Calicheamicin γ1 is a naturally occurring antibiotic and one of the most potent cellular toxins known (Figure 8.19). A single molecule of calicheamicin γ1, after entering a cell and cleaving a covalent bond in DNA, is capable of causing cell death. How is this possible? In Chapter 6 we have seen how some electrophilic chemotherapy drugs alkylate and cross-link strands of DNA. In contrast, calicheamicin causes breaks in the DNA strand employing a radical-mediated reaction. In a series of choreographed events, calicheamicin first binds to DNA and is then reduced and undergoes multiple structural rearrangements leading to a diradical species that attacks DNA. In this case study we will discuss some of the key reactions involved in this process.

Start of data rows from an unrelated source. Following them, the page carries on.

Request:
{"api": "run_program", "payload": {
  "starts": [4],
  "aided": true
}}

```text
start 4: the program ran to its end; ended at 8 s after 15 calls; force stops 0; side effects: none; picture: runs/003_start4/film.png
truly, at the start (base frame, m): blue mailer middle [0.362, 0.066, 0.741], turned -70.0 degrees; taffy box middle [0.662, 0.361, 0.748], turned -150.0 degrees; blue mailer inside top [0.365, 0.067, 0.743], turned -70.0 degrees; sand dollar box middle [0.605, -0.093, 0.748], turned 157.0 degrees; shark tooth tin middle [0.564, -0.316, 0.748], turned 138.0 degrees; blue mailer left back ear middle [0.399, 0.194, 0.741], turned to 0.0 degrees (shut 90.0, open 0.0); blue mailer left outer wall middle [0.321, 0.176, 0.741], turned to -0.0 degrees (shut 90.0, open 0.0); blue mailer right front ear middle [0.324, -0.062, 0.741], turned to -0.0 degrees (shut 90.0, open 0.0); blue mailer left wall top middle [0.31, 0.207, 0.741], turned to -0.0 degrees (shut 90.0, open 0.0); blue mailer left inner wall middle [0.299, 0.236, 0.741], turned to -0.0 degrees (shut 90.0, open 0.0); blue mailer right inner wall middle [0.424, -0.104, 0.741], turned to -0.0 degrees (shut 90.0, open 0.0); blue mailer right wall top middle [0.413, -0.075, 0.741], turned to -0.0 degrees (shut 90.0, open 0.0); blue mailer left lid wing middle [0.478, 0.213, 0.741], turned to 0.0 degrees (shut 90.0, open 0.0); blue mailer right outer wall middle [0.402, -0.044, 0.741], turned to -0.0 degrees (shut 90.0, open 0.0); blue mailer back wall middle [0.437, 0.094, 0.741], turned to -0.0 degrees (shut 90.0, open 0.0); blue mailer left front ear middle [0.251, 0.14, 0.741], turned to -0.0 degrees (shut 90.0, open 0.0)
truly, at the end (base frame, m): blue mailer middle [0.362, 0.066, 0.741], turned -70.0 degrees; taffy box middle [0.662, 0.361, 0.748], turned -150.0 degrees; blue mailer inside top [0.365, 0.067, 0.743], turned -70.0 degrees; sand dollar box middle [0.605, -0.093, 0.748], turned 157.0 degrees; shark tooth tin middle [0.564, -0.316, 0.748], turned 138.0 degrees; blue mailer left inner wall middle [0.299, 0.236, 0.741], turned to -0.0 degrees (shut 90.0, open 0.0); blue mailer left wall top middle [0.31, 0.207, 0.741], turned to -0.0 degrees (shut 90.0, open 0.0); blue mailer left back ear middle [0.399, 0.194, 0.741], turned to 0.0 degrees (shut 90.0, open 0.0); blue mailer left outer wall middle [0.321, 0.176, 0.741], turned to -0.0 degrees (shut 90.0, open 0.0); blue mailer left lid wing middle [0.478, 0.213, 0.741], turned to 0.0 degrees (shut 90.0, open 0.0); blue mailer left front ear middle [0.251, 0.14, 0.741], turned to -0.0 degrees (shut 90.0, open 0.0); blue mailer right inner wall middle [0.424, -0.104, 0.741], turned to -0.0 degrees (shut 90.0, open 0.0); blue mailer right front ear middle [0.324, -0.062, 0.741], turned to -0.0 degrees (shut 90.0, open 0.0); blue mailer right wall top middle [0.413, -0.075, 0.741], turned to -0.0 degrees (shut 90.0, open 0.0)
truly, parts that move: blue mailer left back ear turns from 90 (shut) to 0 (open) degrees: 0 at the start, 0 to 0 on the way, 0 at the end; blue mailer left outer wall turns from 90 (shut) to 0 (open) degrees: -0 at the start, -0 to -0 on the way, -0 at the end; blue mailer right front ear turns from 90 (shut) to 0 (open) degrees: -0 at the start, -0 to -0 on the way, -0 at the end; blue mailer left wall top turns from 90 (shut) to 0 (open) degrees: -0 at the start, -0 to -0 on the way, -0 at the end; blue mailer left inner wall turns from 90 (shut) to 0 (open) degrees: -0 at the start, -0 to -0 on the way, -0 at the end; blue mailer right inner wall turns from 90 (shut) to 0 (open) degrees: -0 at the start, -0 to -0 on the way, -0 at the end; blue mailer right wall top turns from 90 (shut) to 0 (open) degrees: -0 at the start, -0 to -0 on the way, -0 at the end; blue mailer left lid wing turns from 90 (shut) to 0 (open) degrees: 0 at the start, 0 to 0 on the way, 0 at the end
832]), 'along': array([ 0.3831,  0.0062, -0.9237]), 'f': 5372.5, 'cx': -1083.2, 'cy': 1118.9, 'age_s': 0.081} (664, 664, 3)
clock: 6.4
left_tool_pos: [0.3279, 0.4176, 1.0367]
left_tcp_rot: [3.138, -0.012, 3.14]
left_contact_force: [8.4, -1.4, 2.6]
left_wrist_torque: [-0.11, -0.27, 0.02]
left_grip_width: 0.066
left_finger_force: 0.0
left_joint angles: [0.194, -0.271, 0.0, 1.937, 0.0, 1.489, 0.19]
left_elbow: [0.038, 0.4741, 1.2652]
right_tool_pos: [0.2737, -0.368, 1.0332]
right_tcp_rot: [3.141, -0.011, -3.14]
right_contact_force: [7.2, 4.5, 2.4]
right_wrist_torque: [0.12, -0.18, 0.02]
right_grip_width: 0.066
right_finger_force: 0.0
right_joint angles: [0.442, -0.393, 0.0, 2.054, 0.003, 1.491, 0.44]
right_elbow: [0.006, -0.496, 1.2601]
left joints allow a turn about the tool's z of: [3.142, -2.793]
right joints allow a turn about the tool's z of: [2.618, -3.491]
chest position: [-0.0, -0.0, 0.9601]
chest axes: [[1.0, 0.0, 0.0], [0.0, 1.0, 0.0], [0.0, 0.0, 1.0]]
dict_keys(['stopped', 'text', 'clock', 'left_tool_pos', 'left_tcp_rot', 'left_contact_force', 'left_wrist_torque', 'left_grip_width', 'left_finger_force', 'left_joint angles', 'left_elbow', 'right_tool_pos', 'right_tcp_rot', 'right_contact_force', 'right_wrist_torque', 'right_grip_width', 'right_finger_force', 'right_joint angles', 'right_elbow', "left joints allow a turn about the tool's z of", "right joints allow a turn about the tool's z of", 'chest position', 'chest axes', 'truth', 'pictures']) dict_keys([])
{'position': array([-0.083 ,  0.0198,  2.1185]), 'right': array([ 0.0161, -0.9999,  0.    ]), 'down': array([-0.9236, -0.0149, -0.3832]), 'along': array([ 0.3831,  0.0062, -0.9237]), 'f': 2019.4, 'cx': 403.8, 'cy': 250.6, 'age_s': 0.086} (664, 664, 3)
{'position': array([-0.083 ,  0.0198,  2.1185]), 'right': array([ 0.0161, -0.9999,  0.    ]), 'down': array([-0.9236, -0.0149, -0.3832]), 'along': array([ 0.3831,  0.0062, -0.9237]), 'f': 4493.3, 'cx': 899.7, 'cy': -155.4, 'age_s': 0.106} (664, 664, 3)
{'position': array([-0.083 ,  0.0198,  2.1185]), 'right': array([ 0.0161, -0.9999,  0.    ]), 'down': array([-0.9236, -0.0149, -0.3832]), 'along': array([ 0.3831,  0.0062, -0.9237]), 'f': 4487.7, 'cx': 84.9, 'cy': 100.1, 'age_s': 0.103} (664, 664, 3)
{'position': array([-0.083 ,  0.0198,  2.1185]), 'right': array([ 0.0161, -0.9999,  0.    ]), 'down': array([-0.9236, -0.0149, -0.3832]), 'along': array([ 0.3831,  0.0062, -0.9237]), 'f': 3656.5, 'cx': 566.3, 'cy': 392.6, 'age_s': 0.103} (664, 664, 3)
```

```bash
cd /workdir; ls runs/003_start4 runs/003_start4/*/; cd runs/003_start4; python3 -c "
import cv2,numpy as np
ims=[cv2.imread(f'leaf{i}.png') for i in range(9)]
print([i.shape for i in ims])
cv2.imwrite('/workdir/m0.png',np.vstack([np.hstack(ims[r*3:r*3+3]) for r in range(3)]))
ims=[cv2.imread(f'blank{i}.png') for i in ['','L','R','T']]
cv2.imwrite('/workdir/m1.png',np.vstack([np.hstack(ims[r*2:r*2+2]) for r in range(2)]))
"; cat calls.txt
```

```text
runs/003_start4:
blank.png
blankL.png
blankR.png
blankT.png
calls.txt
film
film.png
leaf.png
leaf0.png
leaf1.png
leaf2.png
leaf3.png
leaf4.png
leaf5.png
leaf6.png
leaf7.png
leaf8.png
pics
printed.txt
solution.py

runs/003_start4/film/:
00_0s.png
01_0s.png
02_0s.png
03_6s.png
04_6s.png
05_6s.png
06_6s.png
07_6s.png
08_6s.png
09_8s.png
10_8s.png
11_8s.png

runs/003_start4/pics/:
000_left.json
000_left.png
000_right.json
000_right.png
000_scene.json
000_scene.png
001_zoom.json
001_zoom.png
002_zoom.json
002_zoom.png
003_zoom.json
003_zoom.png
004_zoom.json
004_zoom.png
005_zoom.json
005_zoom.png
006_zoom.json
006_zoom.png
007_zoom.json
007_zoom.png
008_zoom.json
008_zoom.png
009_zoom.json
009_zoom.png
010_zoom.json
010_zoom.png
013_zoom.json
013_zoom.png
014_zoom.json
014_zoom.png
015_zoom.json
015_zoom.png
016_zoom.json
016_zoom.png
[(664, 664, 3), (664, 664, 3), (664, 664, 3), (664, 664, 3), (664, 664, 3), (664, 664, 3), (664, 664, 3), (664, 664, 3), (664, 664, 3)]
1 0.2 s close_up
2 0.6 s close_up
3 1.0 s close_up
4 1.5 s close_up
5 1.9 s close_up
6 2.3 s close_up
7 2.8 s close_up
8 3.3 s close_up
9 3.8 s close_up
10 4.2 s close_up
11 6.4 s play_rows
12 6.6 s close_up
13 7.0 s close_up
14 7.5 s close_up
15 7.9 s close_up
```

Figure 8.19 Structure of calicheamicin γ1.
The chemical structure of calicheamicin is remarkable and reflects the complexity of its mechanism of action. The highly substituted aryl ring and four sugars in the molecule are mainly responsible for specificity in binding of the molecule to the minor grove of DNA. The highly unsaturated enediyne function (an alkene flanked by two alkynes) is the “warhead” of calicheamicin, a chemical precursor to the diradical species that will ultimately do irreversible damage to DNA. If the enediyne is the warhead, then the three sulfur atoms and the electrophilic Michael acceptor together comprise a “trigger” that must be pulled to unleash the warhead.
After binding in the minor groove of DNA, a disulfide bond in calicheamicin is reduced in an enzymatic process to yield a nucleophilic thiol side chain (Figure 8.20). The thiol undergoes intramolecular Michael addition to the cyclohexenone ring that is part of the bridged bicyclic ring system. An important consequence of this Michael reaction is that the two alkynes of the enediyne are brought slightly closer together in space. This in turn leads to an electrocyclization reaction (Bergman cyclization) that produces an aryl diradical intermediate.
Figure 8.20 Reaction sequence leading to activation of the calicheamicin enediyne and Bergman cyclization to produce an aryl diradical intermediate. For clarity, the sugar moiety is not shown.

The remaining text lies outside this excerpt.